Scripture Readings, Sept. 11, 2022
September 11, 2022
24th Sunday in Ordinary Time
Exodus 32:7-11, 13-14
Psalm 51: 3-4; 12-13, 17, 19
1 Timothy 1:12-17
Luke 15:1-10
The witness to God’s mercy through the story of the Prodigal Son makes me think of the challenges of family life. When I read the story, I am forever struck by the vigilance of the father, not to mention his unconditional love for his sons. Let’s face it, family life is messy. I have four married children and they have children. When they come home, I respect each family system as they have evolved. They may not do dishes like me. They may discipline their kiddos differently than I would. They may work more than play or play more than work. Yet, these family systems thrive, I am sure, because the woven thread of love runs through their lives. Their challenges are duked out in the context of their marriage bond and their desire to see their children thrive.
The power of the parable of the Prodigal Son is really about a family system that is about to radically change. The younger son comes to his father to ask for his share of the inheritance. He is impatient with his father’s aging. Therefore, the young son wants to hasten his own life along. It is a selfish act since the father is still alive, and would need the money to live on and grow old with. According to the law, the younger son would only receive one-third of the inheritance, with the oldest son receiving the rest. That’s not the issue really; the real issue is the entitlement bound up with the request. The young son has nothing to start with; he is dependent upon his father’s wealth rather than upon working to save his own money.

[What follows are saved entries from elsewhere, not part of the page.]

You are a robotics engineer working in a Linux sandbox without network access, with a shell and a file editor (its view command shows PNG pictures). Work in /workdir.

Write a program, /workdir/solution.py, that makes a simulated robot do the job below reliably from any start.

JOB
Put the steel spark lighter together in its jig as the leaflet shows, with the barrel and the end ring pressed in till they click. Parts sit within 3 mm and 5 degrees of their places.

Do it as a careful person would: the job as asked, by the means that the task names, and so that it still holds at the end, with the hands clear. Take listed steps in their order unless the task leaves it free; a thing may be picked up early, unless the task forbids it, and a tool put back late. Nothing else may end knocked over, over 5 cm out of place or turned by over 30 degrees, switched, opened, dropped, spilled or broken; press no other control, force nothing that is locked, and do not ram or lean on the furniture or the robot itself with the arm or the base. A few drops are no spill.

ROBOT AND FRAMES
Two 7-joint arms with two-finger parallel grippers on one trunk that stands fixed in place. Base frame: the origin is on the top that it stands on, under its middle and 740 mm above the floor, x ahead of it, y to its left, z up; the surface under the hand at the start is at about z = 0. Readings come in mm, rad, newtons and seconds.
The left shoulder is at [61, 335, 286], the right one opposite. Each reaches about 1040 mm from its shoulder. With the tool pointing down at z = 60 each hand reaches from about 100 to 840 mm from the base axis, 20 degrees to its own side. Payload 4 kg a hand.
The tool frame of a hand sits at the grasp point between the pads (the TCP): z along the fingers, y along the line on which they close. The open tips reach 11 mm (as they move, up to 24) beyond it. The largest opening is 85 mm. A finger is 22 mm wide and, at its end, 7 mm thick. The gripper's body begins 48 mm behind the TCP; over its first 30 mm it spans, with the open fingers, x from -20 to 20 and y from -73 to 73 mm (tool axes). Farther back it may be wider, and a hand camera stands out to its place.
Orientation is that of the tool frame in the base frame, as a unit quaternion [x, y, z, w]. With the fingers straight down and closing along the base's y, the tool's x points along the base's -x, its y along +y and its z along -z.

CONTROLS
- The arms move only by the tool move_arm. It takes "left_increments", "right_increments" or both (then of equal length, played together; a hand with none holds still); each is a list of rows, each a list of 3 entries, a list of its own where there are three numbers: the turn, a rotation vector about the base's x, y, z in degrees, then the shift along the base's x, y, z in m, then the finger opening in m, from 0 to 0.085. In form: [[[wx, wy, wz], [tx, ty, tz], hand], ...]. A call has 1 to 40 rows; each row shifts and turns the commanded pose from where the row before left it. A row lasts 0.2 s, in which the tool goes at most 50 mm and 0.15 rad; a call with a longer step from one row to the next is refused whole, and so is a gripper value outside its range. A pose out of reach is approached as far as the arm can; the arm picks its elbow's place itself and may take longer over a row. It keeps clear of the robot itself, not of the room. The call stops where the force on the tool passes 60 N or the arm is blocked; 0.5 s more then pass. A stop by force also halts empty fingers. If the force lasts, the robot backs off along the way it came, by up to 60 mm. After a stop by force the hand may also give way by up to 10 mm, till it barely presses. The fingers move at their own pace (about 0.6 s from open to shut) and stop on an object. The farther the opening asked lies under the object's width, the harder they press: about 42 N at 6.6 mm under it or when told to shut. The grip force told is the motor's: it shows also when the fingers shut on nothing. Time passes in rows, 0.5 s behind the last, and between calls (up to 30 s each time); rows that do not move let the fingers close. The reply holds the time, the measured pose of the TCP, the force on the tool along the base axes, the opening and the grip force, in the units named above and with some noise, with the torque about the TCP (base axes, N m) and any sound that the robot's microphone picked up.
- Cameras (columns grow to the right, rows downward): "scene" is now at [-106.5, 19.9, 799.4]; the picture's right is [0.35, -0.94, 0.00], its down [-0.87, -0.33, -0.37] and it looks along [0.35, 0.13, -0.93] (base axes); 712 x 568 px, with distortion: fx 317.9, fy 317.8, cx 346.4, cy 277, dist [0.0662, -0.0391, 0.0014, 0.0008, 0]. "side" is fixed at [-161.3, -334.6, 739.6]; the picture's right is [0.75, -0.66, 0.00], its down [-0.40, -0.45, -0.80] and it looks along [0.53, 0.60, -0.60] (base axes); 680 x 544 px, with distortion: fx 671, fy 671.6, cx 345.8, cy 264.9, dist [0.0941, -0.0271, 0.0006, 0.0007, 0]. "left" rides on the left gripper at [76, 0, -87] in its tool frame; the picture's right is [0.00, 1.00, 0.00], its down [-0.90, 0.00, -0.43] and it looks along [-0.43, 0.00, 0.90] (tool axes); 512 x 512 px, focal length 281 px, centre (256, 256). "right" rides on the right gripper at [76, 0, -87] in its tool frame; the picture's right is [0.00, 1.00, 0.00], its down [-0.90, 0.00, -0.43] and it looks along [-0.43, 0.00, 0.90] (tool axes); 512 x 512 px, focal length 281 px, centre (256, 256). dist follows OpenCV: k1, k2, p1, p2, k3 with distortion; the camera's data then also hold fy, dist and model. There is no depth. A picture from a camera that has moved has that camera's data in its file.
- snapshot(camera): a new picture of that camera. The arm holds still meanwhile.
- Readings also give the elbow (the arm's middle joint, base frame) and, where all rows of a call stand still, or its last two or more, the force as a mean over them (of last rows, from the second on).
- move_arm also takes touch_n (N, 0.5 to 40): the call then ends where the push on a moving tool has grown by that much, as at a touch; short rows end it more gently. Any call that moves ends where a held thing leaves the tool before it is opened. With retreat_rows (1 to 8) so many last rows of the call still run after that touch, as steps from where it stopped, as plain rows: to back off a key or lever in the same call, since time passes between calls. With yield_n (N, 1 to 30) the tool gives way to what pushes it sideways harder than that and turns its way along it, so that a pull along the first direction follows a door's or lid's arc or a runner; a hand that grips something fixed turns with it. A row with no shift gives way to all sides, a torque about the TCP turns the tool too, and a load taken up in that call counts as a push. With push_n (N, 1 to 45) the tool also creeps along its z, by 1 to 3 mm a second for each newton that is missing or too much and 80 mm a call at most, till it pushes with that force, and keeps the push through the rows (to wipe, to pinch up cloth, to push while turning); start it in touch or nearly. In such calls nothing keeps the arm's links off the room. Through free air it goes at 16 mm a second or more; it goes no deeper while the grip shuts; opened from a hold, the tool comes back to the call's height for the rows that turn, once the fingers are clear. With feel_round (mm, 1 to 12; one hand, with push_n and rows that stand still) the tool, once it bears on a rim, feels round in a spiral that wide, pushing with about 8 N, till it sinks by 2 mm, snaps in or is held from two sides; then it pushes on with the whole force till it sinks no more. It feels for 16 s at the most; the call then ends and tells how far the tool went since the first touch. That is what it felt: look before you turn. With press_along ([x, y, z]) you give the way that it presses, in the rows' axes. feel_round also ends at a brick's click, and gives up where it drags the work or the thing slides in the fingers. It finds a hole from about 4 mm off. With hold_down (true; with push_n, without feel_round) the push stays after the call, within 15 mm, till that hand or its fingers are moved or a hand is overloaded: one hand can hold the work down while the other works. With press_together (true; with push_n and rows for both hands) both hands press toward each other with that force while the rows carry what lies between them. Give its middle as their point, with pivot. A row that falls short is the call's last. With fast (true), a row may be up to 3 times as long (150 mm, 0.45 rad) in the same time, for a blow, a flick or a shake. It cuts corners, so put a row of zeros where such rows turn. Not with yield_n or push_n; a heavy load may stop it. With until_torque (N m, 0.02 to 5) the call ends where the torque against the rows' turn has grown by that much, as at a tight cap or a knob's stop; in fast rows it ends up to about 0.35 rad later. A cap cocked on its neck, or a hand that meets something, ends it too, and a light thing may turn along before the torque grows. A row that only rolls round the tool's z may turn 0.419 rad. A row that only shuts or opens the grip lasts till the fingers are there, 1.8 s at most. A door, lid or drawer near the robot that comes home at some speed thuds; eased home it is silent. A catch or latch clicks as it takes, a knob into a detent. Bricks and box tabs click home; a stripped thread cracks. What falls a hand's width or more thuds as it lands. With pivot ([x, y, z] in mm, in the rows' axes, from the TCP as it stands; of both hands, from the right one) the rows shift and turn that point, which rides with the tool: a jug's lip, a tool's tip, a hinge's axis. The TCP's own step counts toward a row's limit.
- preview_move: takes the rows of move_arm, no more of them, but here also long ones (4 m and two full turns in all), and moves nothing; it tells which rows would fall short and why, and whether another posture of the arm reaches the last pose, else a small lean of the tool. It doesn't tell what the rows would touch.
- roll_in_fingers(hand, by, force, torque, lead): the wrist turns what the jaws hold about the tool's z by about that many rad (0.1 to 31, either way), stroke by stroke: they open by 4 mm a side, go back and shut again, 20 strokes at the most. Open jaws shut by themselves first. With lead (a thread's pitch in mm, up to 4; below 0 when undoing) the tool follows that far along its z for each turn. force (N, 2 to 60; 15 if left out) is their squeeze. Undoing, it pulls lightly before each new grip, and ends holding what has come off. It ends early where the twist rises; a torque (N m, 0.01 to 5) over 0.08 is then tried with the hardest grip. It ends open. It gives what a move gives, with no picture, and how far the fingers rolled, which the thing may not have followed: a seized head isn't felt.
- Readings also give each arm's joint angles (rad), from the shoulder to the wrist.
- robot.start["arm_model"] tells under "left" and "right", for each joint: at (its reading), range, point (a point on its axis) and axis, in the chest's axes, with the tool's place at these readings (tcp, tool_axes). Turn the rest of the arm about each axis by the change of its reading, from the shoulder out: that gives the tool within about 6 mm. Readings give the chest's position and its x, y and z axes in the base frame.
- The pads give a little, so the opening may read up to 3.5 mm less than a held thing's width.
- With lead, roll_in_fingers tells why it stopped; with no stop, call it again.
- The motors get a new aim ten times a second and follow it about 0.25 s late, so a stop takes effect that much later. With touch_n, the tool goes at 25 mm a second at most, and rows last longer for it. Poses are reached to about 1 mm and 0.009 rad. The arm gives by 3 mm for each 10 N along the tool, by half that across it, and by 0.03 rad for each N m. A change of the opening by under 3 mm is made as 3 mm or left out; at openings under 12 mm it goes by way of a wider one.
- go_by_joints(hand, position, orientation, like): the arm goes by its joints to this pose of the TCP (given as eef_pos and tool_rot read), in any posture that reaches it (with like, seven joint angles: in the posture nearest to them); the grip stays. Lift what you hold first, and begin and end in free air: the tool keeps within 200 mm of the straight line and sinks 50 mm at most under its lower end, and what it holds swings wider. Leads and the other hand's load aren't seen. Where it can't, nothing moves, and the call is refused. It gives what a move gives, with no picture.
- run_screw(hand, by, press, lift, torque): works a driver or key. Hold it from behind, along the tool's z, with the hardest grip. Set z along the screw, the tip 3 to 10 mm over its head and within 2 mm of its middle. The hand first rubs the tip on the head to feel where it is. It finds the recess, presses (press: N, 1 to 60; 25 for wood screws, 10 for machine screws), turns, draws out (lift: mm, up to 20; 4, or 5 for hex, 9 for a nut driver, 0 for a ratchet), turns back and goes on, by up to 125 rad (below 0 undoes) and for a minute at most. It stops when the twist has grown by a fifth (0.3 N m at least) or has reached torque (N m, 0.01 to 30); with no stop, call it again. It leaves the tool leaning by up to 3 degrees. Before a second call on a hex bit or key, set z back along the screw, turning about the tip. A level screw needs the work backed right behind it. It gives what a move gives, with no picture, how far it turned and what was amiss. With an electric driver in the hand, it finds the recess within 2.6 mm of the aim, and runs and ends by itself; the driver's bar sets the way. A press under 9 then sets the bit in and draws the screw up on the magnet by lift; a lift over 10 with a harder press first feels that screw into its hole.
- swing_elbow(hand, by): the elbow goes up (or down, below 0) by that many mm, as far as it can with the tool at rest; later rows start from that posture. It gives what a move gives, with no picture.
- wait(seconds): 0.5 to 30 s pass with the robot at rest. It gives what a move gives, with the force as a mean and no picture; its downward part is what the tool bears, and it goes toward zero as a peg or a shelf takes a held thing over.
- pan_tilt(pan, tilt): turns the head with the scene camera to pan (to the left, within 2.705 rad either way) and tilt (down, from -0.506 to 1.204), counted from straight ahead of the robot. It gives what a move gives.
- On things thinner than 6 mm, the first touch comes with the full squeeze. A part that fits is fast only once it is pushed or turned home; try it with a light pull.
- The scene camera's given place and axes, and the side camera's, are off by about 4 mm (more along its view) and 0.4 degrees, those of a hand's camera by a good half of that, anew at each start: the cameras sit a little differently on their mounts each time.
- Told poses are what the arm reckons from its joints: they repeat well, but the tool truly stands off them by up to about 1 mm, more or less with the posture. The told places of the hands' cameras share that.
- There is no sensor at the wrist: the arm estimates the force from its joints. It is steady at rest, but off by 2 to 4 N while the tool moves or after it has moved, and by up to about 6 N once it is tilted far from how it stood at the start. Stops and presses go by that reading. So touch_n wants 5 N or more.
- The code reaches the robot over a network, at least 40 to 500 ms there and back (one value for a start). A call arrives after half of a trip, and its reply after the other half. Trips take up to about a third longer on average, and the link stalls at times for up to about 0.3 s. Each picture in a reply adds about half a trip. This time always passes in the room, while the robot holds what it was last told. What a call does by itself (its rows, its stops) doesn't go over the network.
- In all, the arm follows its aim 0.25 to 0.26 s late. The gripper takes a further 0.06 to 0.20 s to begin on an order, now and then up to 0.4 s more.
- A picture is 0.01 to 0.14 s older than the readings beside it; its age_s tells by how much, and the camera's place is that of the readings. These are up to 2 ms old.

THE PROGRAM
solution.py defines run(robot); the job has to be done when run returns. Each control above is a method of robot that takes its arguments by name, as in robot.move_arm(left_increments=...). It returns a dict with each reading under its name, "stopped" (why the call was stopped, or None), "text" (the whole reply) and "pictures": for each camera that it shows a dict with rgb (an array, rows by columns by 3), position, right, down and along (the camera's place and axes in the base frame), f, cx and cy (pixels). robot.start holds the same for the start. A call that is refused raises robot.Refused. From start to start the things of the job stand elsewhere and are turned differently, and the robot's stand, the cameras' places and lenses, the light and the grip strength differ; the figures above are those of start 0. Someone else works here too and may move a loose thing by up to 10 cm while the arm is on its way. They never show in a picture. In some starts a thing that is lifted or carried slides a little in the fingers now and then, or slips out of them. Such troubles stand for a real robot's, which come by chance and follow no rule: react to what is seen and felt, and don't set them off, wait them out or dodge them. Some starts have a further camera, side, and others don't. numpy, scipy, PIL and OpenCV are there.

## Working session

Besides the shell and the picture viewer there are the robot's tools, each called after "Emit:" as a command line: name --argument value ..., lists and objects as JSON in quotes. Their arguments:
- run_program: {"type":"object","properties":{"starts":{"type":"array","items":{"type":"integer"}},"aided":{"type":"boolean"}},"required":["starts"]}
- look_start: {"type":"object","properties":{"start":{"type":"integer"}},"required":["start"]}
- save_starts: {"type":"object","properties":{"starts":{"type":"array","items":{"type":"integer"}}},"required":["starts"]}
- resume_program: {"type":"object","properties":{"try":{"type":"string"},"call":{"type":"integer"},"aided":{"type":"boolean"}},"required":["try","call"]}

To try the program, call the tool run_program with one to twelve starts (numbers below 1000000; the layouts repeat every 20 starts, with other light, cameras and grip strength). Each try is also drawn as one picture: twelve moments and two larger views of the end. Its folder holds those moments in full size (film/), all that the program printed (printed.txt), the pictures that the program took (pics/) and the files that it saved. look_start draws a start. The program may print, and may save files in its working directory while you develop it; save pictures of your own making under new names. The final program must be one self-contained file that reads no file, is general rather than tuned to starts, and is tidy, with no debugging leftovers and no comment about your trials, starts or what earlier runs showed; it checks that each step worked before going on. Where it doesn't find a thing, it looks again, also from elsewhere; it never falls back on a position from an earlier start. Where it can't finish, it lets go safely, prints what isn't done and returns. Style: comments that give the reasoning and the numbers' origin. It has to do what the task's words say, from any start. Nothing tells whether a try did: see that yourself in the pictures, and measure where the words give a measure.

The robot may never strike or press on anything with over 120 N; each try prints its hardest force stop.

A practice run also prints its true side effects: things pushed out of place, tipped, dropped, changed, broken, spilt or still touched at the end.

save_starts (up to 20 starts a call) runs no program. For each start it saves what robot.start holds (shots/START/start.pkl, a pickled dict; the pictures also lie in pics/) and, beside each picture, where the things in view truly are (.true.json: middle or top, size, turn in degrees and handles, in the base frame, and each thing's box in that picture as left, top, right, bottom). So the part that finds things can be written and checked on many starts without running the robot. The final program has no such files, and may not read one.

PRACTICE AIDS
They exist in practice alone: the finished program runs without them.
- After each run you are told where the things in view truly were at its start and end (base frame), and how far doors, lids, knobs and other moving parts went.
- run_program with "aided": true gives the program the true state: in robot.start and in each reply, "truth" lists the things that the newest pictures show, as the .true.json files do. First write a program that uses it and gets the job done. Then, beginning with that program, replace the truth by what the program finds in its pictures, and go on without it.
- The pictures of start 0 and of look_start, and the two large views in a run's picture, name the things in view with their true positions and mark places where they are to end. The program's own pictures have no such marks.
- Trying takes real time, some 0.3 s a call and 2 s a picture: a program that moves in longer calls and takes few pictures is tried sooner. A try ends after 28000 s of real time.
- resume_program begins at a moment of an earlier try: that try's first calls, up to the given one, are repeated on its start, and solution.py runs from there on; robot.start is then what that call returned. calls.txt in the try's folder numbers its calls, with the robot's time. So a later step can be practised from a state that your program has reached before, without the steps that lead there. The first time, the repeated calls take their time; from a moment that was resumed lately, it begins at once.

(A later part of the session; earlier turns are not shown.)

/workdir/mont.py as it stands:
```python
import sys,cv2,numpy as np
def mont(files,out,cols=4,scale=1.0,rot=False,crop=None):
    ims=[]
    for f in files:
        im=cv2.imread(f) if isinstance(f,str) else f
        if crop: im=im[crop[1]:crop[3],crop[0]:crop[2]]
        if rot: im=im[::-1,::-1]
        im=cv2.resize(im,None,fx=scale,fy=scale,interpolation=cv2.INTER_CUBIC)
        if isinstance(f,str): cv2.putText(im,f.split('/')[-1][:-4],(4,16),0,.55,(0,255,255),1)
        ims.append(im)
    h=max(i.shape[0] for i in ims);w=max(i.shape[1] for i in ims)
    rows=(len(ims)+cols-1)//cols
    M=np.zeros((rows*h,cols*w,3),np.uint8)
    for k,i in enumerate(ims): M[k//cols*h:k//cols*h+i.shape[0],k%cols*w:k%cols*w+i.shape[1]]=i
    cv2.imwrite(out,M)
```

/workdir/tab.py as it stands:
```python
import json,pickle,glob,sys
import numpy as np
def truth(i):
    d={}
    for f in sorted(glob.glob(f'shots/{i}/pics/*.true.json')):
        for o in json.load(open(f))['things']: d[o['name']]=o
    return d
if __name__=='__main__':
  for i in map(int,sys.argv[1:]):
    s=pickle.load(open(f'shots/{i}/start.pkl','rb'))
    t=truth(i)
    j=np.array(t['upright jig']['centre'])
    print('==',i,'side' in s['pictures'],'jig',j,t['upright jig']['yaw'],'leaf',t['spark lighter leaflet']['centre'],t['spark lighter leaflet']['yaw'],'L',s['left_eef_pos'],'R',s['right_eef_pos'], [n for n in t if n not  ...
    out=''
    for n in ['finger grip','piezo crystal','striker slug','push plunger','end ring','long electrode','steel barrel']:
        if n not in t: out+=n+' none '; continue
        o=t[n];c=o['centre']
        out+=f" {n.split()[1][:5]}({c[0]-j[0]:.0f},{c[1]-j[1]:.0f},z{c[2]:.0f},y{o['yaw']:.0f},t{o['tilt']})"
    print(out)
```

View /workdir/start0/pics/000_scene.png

But the father obliges him. Sometimes parents must cut the string so their children can learn what life is about, and this father did just that. The boy left his home to “see the big world.” Monetary dissipation and an empty stomach changed his course. So, he went to work for a pig farmer feeding swine. It is here in this place of humility and poverty that Jesus says the boy came to his senses. He became aware of his own reality and decided to go home.
What does it mean to “come to our senses?” It involves the grace of deep personal insight and a fundamental realization that “I must change.” People who have faced down their addictions to crawl out from their own muddied existence have known the grace of coming to their senses.
I read about a man, married with four daughters, who always wanted to be a professional hockey player. Well into his 40s, he hung on to the dream that he had far outlived. His unrealized dream left him depressed, not able to see what he had. One day while listening to his daughter read at Mass on the Solemnity of the Ascension of the Lord, he came to his senses. He realized that like Jesus, who left the earth for the mission to continue, this dad had to let his dream ascend in order to be a better dad. He ultimately embraced his reality and found peace.
Like the prodigal son, when we come to our senses, we come home. Our perspective changes, and the home to which we return is the heart of God, represented by the father in the parable. In the spiritual life, I think we can become smug and overly confident in the mercy of God, which leads to presumption. In that kind of a mindset there is little hope for metanoia, for one presumes they have already arrived. The temptation is to give up on prayer, on the faith community that sustains spiritual growth and to give up on trying. “God will understand in the end and allow me in the pearly gates.” In the Book of Revelation, the author warns us to be either hot or cold, for the lukewarm God will spit out of his mouth. The good thing about the young son in the parable is that his heart was cold, turned away from his father, leaving the familiar and the loving, departing from the very thing that held him. Ironically, the son’s cold heart became fertile ground for his inner awakening to come home.
I don’t hold out that much hope for his brother. The good son, the faithful son, the resentful son, the son who had no forgiveness in his heart, but only vapid jealousy. The monotony of his “goodness” soured his personality. Waking up to his brother’s conversion would disrupt his own presuppositions about who is worthy and who is not.
His brother was dead and had come to life.
Somewhere down the road, the two brothers will meet under the same roof. The lost one awakened, the good son deadened. In the spiritual life, the question becomes, which are we?
However we answer that question, we trust the father is there waiting for us, hoping we have come to our senses.